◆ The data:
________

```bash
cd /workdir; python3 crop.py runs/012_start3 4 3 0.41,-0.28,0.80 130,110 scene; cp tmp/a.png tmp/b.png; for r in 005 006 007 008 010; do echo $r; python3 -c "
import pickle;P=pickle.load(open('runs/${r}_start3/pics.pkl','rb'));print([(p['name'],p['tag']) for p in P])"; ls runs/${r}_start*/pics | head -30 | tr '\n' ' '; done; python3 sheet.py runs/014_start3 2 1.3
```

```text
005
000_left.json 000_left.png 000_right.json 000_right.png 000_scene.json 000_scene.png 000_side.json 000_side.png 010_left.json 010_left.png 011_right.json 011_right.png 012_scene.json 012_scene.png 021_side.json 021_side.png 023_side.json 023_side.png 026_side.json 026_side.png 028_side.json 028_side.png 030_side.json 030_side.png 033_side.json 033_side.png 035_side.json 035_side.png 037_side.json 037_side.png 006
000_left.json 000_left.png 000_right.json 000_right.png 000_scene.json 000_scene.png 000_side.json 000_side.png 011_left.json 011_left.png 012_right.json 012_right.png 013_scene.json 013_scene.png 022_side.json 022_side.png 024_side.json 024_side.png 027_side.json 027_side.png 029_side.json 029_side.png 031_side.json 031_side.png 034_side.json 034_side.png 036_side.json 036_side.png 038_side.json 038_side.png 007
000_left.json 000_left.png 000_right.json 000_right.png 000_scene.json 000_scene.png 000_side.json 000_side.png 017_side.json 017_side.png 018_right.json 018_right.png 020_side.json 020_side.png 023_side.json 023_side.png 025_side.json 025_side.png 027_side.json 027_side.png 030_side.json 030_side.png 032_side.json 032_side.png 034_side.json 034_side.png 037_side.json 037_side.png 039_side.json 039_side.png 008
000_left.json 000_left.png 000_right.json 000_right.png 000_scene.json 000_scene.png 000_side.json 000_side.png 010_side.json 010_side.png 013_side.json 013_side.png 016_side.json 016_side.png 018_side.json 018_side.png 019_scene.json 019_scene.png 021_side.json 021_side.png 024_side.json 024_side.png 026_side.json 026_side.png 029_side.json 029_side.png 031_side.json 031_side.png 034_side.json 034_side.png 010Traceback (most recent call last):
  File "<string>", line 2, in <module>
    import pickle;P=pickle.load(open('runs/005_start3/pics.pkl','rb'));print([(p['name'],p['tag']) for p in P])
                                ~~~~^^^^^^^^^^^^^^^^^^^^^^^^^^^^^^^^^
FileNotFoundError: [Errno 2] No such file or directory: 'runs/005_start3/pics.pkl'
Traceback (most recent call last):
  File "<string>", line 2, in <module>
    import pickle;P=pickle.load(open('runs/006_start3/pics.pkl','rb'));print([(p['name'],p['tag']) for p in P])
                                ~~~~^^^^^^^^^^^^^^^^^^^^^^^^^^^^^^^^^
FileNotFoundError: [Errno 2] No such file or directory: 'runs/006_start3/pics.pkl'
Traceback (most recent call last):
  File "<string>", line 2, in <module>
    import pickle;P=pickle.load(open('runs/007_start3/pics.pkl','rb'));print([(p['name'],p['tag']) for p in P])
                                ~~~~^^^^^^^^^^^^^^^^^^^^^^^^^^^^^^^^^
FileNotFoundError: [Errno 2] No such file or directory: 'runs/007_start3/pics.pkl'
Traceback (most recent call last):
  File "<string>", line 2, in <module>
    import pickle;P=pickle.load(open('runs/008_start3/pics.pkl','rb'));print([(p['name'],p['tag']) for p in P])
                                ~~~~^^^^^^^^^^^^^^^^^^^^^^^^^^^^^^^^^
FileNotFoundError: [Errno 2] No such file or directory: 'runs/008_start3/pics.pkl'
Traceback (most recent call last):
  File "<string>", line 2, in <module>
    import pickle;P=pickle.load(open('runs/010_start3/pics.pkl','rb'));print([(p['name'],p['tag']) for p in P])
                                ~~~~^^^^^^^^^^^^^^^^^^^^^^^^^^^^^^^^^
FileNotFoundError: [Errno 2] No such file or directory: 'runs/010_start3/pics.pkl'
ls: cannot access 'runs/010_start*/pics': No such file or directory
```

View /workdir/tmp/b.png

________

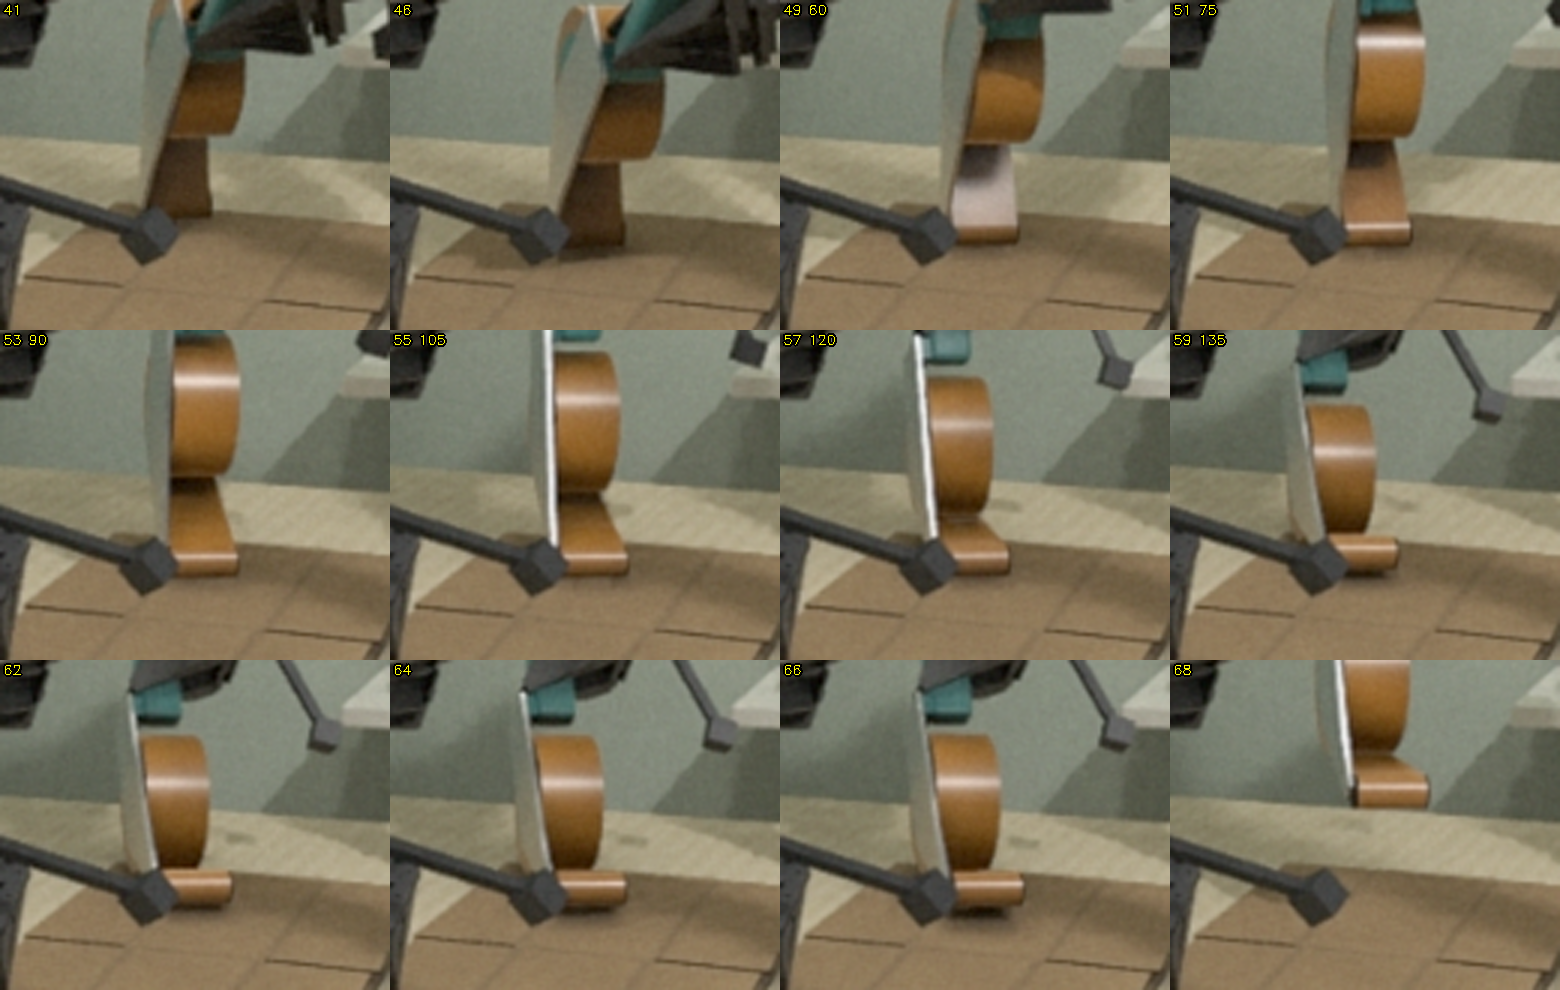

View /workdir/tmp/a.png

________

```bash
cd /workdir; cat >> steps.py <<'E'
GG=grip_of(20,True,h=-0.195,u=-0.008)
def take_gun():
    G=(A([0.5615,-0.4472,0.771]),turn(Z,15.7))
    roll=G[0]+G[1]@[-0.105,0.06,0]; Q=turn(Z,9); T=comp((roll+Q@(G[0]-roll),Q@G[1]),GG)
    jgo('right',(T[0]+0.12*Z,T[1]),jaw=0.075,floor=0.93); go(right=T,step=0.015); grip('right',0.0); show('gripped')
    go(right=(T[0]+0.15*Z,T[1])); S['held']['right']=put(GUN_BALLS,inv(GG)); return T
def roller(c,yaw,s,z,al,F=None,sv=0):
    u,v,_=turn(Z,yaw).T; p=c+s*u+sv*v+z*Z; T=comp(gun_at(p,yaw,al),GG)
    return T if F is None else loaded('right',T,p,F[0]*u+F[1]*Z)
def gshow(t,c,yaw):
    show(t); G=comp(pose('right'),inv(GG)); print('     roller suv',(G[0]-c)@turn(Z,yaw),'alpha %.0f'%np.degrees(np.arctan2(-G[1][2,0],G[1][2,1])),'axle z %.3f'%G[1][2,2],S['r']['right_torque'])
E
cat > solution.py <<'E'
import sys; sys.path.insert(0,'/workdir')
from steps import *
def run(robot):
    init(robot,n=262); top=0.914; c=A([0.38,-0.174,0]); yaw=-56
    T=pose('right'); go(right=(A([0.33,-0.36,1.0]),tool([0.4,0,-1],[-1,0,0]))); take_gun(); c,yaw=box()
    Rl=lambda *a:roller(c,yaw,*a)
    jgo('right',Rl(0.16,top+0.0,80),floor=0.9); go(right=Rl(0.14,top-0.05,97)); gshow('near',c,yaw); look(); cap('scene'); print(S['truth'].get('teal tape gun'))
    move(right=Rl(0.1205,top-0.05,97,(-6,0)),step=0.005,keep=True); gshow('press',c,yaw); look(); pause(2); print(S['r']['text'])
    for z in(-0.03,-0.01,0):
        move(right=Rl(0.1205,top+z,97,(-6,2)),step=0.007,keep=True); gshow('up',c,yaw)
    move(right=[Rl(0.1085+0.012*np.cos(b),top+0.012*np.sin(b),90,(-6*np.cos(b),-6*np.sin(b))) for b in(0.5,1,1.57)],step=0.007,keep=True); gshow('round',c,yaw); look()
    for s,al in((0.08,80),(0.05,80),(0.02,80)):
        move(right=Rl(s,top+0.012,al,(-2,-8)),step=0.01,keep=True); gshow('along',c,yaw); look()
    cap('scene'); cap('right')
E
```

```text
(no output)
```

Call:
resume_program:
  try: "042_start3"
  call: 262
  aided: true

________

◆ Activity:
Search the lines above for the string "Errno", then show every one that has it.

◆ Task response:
FileNotFoundError: [Errno 2] No such file or directory: 'runs/005_start3/pics.pkl'
FileNotFoundError: [Errno 2] No such file or directory: 'runs/006_start3/pics.pkl'
FileNotFoundError: [Errno 2] No such file or directory: 'runs/007_start3/pics.pkl'
FileNotFoundError: [Errno 2] No such file or directory: 'runs/008_start3/pics.pkl'
FileNotFoundError: [Errno 2] No such file or directory: 'runs/010_start3/pics.pkl'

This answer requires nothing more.